Substantia nigra pars reticulata GABAergic projection neuron juxtacellularly stained in vivo with biocytin. Note the overall sparseness of the local axon collaterals that form a few very dense arborizations, separated by long stretches of non-varicose axons. Shah and Tepper, unpublished.
SNr GABAergic projection neuron juxtacellularly stained in vivo with biocytin. Section is counterstained for TH showing the location of the DA neurons in SNc. Insets show a sample of the spontaneous firing of this cell and an autocorrelogram of the spontaneous activity exhibiting the irregular, non-bursty firing pattern typical of SNr projection neuron in anesthetized rats. Shah and Tepper, unpublished.
SNr GABAergic projection neuron from rat slice stained with biocytin after whole cell recording. Fluorescent photomicrographs show that this neuron co-localizes parvalbumin but not calretinin, like about 50% of SNr neurons.
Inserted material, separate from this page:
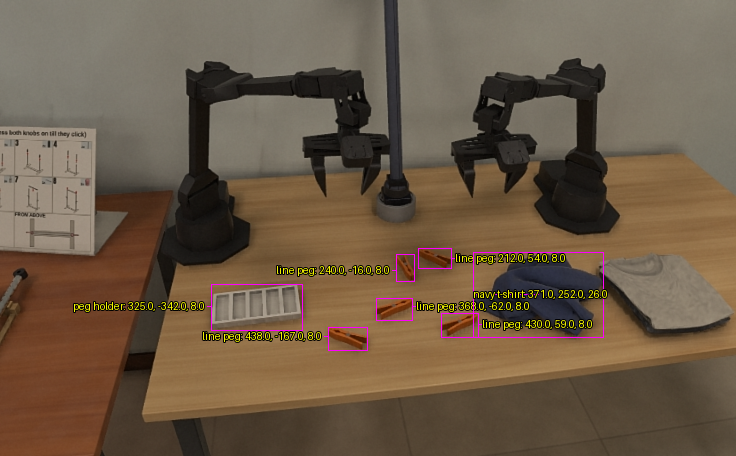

The other half colocalize CR but not PV. Only a tiny fraction co-localize both calcium binding proteins. All SNr projection neuron exhibit intrinsic electrophysiological properties similar to those shown above. From Lee and Tepper (2007) Morphological and physiological properties of parvalbumin- and calretinin-containing gamma-aminobutyric acidergic neurons in the substantia nigra. J. Comp. Neurol. 500:958-972.